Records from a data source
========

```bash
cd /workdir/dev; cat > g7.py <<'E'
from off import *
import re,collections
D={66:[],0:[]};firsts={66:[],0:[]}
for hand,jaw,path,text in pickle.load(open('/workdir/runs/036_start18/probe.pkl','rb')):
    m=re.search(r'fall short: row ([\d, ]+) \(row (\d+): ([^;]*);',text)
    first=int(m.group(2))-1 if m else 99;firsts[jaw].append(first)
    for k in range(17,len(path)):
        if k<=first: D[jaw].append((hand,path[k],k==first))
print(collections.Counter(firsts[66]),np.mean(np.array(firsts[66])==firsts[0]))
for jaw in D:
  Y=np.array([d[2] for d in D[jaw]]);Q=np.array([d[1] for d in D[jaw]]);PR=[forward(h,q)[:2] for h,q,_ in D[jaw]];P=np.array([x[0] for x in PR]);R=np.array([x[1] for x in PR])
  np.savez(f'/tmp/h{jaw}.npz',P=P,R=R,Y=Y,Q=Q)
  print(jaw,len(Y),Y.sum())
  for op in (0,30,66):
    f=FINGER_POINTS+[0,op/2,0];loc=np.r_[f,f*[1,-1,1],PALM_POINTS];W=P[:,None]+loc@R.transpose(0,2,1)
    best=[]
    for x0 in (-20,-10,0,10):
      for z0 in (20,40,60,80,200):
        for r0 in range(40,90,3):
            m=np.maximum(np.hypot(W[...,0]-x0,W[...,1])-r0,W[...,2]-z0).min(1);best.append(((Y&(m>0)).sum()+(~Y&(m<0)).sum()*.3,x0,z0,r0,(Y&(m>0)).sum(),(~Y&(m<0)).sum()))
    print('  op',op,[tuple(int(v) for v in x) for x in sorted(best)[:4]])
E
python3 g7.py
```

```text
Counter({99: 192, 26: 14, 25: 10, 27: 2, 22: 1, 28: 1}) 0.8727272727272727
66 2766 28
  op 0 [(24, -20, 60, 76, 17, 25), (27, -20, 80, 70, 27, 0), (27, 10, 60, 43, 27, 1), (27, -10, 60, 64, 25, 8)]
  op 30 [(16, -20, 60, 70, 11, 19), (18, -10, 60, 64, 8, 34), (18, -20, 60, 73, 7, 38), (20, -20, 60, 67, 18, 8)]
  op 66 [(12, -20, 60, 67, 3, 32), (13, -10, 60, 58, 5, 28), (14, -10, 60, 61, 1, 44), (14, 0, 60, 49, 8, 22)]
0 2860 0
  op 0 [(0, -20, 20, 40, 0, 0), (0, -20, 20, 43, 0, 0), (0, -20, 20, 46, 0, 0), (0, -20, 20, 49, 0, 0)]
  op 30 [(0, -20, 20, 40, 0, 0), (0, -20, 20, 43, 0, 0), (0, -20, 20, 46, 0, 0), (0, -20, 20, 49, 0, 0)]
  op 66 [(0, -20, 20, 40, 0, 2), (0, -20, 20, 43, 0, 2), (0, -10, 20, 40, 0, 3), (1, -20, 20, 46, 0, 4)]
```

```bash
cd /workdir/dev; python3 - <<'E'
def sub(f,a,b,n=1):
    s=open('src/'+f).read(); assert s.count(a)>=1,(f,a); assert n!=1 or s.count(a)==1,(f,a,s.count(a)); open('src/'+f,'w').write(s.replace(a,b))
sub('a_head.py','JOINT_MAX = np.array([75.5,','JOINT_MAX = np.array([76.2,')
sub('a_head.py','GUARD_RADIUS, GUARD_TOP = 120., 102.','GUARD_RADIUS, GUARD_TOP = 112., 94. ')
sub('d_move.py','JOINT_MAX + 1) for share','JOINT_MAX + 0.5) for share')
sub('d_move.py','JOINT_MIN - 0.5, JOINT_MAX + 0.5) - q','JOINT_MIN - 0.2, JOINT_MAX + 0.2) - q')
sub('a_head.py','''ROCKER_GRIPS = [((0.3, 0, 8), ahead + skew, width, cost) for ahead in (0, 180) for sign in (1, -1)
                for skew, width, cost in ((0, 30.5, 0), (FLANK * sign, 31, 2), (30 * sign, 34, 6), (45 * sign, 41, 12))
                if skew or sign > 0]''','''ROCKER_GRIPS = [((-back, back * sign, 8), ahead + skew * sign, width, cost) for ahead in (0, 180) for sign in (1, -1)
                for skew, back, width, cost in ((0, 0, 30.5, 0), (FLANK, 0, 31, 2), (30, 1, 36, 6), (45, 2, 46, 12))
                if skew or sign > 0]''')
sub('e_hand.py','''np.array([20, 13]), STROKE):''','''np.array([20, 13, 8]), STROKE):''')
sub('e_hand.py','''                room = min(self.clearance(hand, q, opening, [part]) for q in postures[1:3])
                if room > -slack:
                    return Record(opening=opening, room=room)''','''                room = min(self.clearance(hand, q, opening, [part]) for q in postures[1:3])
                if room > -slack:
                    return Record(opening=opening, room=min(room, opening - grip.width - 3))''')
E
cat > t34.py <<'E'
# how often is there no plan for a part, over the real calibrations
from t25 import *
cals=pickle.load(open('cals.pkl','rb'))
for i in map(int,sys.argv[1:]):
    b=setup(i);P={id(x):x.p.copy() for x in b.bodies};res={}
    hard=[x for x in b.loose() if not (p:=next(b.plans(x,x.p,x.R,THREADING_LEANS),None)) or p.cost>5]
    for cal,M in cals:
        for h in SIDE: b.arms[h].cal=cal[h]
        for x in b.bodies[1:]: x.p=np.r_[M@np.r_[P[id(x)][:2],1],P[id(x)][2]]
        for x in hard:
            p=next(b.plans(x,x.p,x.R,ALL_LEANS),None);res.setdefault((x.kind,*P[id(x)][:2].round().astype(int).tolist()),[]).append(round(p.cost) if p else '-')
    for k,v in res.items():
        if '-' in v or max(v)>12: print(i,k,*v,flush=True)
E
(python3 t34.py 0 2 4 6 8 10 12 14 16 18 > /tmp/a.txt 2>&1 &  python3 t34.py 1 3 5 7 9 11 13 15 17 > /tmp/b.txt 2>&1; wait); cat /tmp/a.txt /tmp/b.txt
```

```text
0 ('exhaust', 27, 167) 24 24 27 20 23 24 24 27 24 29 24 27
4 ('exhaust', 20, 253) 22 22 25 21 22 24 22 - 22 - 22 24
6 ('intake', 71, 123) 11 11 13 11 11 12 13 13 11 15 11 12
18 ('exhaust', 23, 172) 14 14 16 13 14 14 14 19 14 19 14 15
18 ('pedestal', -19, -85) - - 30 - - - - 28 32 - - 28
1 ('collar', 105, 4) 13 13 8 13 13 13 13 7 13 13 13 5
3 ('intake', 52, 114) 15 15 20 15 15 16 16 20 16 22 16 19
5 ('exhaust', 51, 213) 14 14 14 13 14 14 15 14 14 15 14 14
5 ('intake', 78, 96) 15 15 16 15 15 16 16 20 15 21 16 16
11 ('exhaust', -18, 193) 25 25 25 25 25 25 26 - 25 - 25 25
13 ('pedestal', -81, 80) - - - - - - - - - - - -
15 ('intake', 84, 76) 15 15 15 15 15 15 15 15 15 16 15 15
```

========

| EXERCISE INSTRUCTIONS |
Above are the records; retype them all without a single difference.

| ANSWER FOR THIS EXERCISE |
```bash
cd /workdir/dev; cat > g7.py <<'E'
from off import *
import re,collections
D={66:[],0:[]};firsts={66:[],0:[]}
for hand,jaw,path,text in pickle.load(open('/workdir/runs/036_start18/probe.pkl','rb')):
    m=re.search(r'fall short: row ([\d, ]+) \(row (\d+): ([^;]*);',text)
    first=int(m.group(2))-1 if m else 99;firsts[jaw].append(first)
    for k in range(17,len(path)):
        if k<=first: D[jaw].append((hand,path[k],k==first))
print(collections.Counter(firsts[66]),np.mean(np.array(firsts[66])==firsts[0]))
for jaw in D:
  Y=np.array([d[2] for d in D[jaw]]);Q=np.array([d[1] for d in D[jaw]]);PR=[forward(h,q)[:2] for h,q,_ in D[jaw]];P=np.array([x[0] for x in PR]);R=np.array([x[1] for x in PR])
  np.savez(f'/tmp/h{jaw}.npz',P=P,R=R,Y=Y,Q=Q)
  print(jaw,len(Y),Y.sum())
  for op in (0,30,66):
    f=FINGER_POINTS+[0,op/2,0];loc=np.r_[f,f*[1,-1,1],PALM_POINTS];W=P[:,None]+loc@R.transpose(0,2,1)
    best=[]
    for x0 in (-20,-10,0,10):
      for z0 in (20,40,60,80,200):
        for r0 in range(40,90,3):
            m=np.maximum(np.hypot(W[...,0]-x0,W[...,1])-r0,W[...,2]-z0).min(1);best.append(((Y&(m>0)).sum()+(~Y&(m<0)).sum()*.3,x0,z0,r0,(Y&(m>0)).sum(),(~Y&(m<0)).sum()))
    print('  op',op,[tuple(int(v) for v in x) for x in sorted(best)[:4]])
E
python3 g7.py
```

```text
Counter({99: 192, 26: 14, 25: 10, 27: 2, 22: 1, 28: 1}) 0.8727272727272727
66 2766 28
  op 0 [(24, -20, 60, 76, 17, 25), (27, -20, 80, 70, 27, 0), (27, 10, 60, 43, 27, 1), (27, -10, 60, 64, 25, 8)]
  op 30 [(16, -20, 60, 70, 11, 19), (18, -10, 60, 64, 8, 34), (18, -20, 60, 73, 7, 38), (20, -20, 60, 67, 18, 8)]
  op 66 [(12, -20, 60, 67, 3, 32), (13, -10, 60, 58, 5, 28), (14, -10, 60, 61, 1, 44), (14, 0, 60, 49, 8, 22)]
0 2860 0
  op 0 [(0, -20, 20, 40, 0, 0), (0, -20, 20, 43, 0, 0), (0, -20, 20, 46, 0, 0), (0, -20, 20, 49, 0, 0)]
  op 30 [(0, -20, 20, 40, 0, 0), (0, -20, 20, 43, 0, 0), (0, -20, 20, 46, 0, 0), (0, -20, 20, 49, 0, 0)]
  op 66 [(0, -20, 20, 40, 0, 2), (0, -20, 20, 43, 0, 2), (0, -10, 20, 40, 0, 3), (1, -20, 20, 46, 0, 4)]
```

```bash
cd /workdir/dev; python3 - <<'E'
def sub(f,a,b,n=1):
    s=open('src/'+f).read(); assert s.count(a)>=1,(f,a); assert n!=1 or s.count(a)==1,(f,a,s.count(a)); open('src/'+f,'w').write(s.replace(a,b))
sub('a_head.py','JOINT_MAX = np.array([75.5,','JOINT_MAX = np.array([76.2,')
sub('a_head.py','GUARD_RADIUS, GUARD_TOP = 120., 102.','GUARD_RADIUS, GUARD_TOP = 112., 94. ')
sub('d_move.py','JOINT_MAX + 1) for share','JOINT_MAX + 0.5) for share')
sub('d_move.py','JOINT_MIN - 0.5, JOINT_MAX + 0.5) - q','JOINT_MIN - 0.2, JOINT_MAX + 0.2) - q')
sub('a_head.py','''ROCKER_GRIPS = [((0.3, 0, 8), ahead + skew, width, cost) for ahead in (0, 180) for sign in (1, -1)
                for skew, width, cost in ((0, 30.5, 0), (FLANK * sign, 31, 2), (30 * sign, 34, 6), (45 * sign, 41, 12))
                if skew or sign > 0]''','''ROCKER_GRIPS = [((-back, back * sign, 8), ahead + skew * sign, width, cost) for ahead in (0, 180) for sign in (1, -1)
                for skew, back, width, cost in ((0, 0, 30.5, 0), (FLANK, 0, 31, 2), (30, 1, 36, 6), (45, 2, 46, 12))
                if skew or sign > 0]''')
sub('e_hand.py','''np.array([20, 13]), STROKE):''','''np.array([20, 13, 8]), STROKE):''')
sub('e_hand.py','''                room = min(self.clearance(hand, q, opening, [part]) for q in postures[1:3])
                if room > -slack:
                    return Record(opening=opening, room=room)''','''                room = min(self.clearance(hand, q, opening, [part]) for q in postures[1:3])
                if room > -slack:
                    return Record(opening=opening, room=min(room, opening - grip.width - 3))''')
E
cat > t34.py <<'E'
# how often is there no plan for a part, over the real calibrations
from t25 import *
cals=pickle.load(open('cals.pkl','rb'))
for i in map(int,sys.argv[1:]):
    b=setup(i);P={id(x):x.p.copy() for x in b.bodies};res={}
    hard=[x for x in b.loose() if not (p:=next(b.plans(x,x.p,x.R,THREADING_LEANS),None)) or p.cost>5]
    for cal,M in cals:
        for h in SIDE: b.arms[h].cal=cal[h]
        for x in b.bodies[1:]: x.p=np.r_[M@np.r_[P[id(x)][:2],1],P[id(x)][2]]
        for x in hard:
            p=next(b.plans(x,x.p,x.R,ALL_LEANS),None);res.setdefault((x.kind,*P[id(x)][:2].round().astype(int).tolist()),[]).append(round(p.cost) if p else '-')
    for k,v in res.items():
        if '-' in v or max(v)>12: print(i,k,*v,flush=True)
E
(python3 t34.py 0 2 4 6 8 10 12 14 16 18 > /tmp/a.txt 2>&1 &  python3 t34.py 1 3 5 7 9 11 13 15 17 > /tmp/b.txt 2>&1; wait); cat /tmp/a.txt /tmp/b.txt
```

```text
0 ('exhaust', 27, 167) 24 24 27 20 23 24 24 27 24 29 24 27
4 ('exhaust', 20, 253) 22 22 25 21 22 24 22 - 22 - 22 24
6 ('intake', 71, 123) 11 11 13 11 11 12 13 13 11 15 11 12
18 ('exhaust', 23, 172) 14 14 16 13 14 14 14 19 14 19 14 15
18 ('pedestal', -19, -85) - - 30 - - - - 28 32 - - 28
1 ('collar', 105, 4) 13 13 8 13 13 13 13 7 13 13 13 5
3 ('intake', 52, 114) 15 15 20 15 15 16 16 20 16 22 16 19
5 ('exhaust', 51, 213) 14 14 14 13 14 14 15 14 14 15 14 14
5 ('intake', 78, 96) 15 15 16 15 15 16 16 20 15 21 16 16
11 ('exhaust', -18, 193) 25 25 25 25 25 25 26 - 25 - 25 25
13 ('pedestal', -81, 80) - - - - - - - - - - - -
15 ('intake', 84, 76) 15 15 15 15 15 15 15 15 15 16 15 15
```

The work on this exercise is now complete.